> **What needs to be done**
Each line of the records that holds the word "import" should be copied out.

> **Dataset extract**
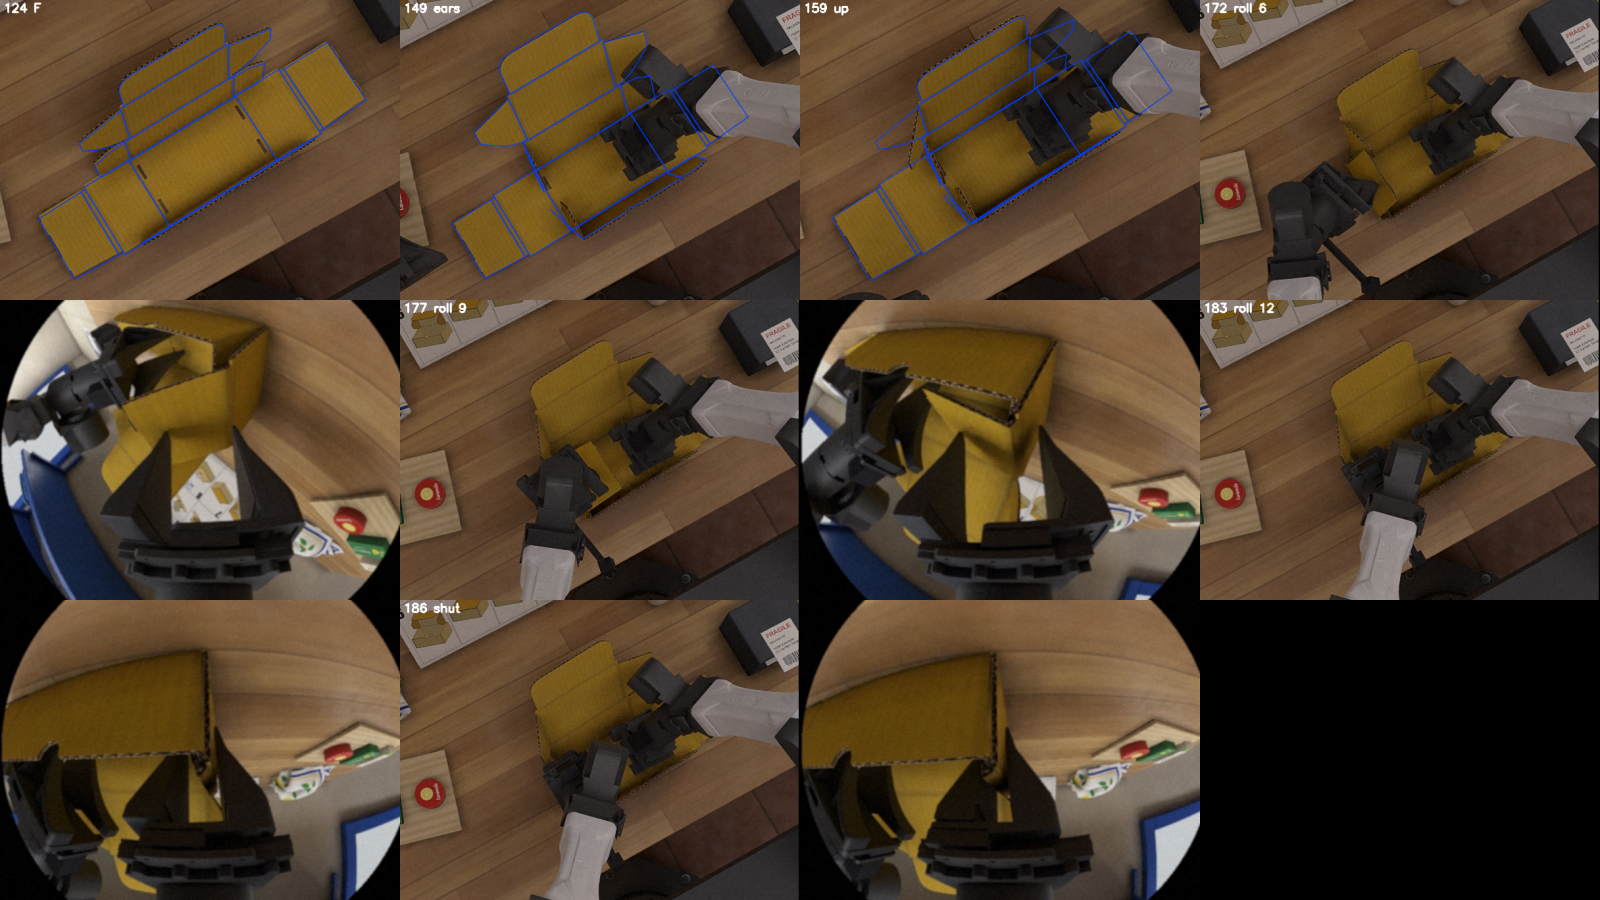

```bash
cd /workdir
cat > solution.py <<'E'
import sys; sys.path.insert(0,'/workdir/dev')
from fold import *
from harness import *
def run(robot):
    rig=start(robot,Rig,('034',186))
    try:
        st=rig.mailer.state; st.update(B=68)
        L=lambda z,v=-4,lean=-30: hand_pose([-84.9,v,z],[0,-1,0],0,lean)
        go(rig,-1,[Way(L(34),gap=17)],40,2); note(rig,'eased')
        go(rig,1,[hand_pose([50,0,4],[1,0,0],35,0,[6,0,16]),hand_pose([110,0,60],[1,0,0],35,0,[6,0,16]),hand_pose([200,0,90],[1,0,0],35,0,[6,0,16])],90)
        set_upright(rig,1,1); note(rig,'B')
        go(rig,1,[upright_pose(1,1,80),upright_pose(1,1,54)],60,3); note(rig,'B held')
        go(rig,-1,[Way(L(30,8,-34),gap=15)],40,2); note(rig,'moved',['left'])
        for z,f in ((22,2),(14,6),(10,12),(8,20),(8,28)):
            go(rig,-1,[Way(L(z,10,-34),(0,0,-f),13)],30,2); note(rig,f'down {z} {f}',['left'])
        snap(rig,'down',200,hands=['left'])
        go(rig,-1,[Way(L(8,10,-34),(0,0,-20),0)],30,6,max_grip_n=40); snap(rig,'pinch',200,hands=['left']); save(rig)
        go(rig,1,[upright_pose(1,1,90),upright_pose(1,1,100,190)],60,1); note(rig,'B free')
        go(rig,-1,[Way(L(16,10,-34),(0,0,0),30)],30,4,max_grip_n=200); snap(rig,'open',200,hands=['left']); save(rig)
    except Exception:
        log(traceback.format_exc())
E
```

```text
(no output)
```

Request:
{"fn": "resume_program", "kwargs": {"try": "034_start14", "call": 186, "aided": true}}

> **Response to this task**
import sys; sys.path.insert(0,'/workdir/dev')
from fold import *
from harness import *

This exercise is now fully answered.